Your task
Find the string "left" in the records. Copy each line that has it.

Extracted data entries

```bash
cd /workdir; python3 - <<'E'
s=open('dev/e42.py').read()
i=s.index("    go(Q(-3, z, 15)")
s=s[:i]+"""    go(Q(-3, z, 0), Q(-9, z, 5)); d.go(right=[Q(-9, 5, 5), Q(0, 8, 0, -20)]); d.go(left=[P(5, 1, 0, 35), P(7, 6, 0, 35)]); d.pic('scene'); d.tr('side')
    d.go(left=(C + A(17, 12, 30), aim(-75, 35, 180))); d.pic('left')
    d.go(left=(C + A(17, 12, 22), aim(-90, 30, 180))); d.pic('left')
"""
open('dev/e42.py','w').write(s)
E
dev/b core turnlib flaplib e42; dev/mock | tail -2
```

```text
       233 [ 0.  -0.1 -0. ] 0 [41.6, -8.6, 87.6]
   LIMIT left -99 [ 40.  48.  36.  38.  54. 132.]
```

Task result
s=s[:i]+"""    go(Q(-3, z, 0), Q(-9, z, 5)); d.go(right=[Q(-9, 5, 5), Q(0, 8, 0, -20)]); d.go(left=[P(5, 1, 0, 35), P(7, 6, 0, 35)]); d.pic('scene'); d.tr('side')
    d.go(left=(C + A(17, 12, 30), aim(-75, 35, 180))); d.pic('left')
    d.go(left=(C + A(17, 12, 22), aim(-90, 30, 180))); d.pic('left')
   LIMIT left -99 [ 40.  48.  36.  38.  54. 132.]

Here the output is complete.